Jair Bolsonaro, presidente brasileiro e candidato à reeleição em São Paulo, Brasil, 23 de agosto de 2022 [Paulo Lopes/Anadolu Agência]

Em 2019, o presidente brasileiro Jair Bolsonaro desembarcou no Aeroporto Ben Gurion de Israel recitando a frase hebraica “Ani ohev et Israel” – “Eu amo Israel”. Durante seus quatro anos no cargo, Bolsonaro conseguiu expressar seu amor por Israel de várias maneiras. O ex-primeiro-ministro israelense Benjamin Netanyahu estava certo quando disse em dezembro de 2018 que o governo de Jair Bolsonaro trará “uma nova era” nas relações entre Israel e “a grande potência” Brasil. Isto é exatamente o que aconteceu. A presidência de Bolsonaro exibiu uma abordagem diferente em relação às relações com Israel, afastando-se das políticas de governos anteriores de esquerda. Das promessas de mudança da Embaixada do Brasil para Jerusalém ocupada; pedindo a ajuda de Israel para sair da crise do coronavírus; levantando a bandeira israelense e acenando publicamente, o Bolsonaro de extrema-direita transformou o Brasil no novo melhor amigo de Israel.

Assim, ele enfrentou uma crise quando perdeu o primeiro turno das eleições presidenciais recentemente. A eleição no país mais poderoso e populoso da região agora terá um segundo turno em 30 de outubro entre Bolsonaro e Lula da Silva, que recebeu 48,4% dos votos expressos, em comparação com 43,23% do titular. Pesquisas e analistas têm quase certeza de que Lula vencerá o segundo turno. Se isso acontecer, e Lula voltar como o último presidente do Brasil, o que Israel fará sem seu melhor amigo? O que a perda de Bolsonaro significa para o estado de ocupação?

Desde o início de sua presidência, Bolsonaro era visto por Israel como um novo aliado. “Eu o parabenizei por sua vitória”, tuitou Netanyahu com entusiasmo.
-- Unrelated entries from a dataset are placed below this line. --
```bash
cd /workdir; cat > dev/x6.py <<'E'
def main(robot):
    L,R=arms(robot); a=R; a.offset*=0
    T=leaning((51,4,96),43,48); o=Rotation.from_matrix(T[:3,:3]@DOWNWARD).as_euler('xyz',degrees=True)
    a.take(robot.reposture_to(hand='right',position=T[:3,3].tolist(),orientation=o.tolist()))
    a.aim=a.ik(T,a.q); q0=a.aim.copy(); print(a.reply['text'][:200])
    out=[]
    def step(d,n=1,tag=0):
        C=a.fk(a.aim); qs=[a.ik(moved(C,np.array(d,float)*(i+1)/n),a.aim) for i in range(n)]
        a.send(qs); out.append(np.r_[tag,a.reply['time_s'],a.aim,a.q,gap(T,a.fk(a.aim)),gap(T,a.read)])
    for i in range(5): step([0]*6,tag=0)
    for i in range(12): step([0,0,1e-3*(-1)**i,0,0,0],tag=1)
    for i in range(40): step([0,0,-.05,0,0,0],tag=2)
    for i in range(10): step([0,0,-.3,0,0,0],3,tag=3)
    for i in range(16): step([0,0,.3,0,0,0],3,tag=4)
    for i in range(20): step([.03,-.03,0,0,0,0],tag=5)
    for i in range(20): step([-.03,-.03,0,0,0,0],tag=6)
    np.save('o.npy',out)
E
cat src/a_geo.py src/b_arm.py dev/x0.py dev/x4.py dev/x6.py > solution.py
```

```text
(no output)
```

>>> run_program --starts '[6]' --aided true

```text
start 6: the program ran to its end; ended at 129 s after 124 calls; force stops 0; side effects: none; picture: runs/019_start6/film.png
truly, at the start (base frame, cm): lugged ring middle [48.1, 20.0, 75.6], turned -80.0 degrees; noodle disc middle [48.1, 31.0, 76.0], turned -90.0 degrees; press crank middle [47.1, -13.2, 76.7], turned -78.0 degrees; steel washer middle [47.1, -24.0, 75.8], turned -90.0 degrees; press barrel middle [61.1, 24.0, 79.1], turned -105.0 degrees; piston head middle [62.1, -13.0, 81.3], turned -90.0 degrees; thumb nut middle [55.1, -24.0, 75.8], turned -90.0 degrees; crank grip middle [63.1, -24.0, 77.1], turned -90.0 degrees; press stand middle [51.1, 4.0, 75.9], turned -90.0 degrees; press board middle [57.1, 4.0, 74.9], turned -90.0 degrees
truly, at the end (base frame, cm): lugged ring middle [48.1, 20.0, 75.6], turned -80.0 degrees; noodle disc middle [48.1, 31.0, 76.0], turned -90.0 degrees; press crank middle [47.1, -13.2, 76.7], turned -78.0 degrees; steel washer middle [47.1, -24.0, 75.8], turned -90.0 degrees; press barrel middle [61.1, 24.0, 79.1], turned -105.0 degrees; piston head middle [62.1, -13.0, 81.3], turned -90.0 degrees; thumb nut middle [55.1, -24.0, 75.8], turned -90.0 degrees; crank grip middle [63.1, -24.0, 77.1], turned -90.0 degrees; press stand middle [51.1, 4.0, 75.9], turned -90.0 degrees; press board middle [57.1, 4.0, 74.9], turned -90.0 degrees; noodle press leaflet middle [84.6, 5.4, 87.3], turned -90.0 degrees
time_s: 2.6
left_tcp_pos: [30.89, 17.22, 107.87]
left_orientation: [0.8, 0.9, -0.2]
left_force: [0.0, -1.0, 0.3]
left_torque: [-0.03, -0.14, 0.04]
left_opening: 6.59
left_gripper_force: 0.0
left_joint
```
Algumas semanas depois, o líder israelense voou para o Brasil para participar da posse de Bolsonaro. As promessas de transferir a Embaixada do Brasil de Tel Aviv para Jerusalém tinham como objetivo permitir que Bolsonaro se aproximasse dos EUA e de Israel. Ele visitou o estado de ocupação em março de 2019 e esperava-se que anunciasse a mudança da embaixada enquanto estivesse lá. Em vez disso, anunciou que o Brasil abriria um escritório comercial em Jerusalém.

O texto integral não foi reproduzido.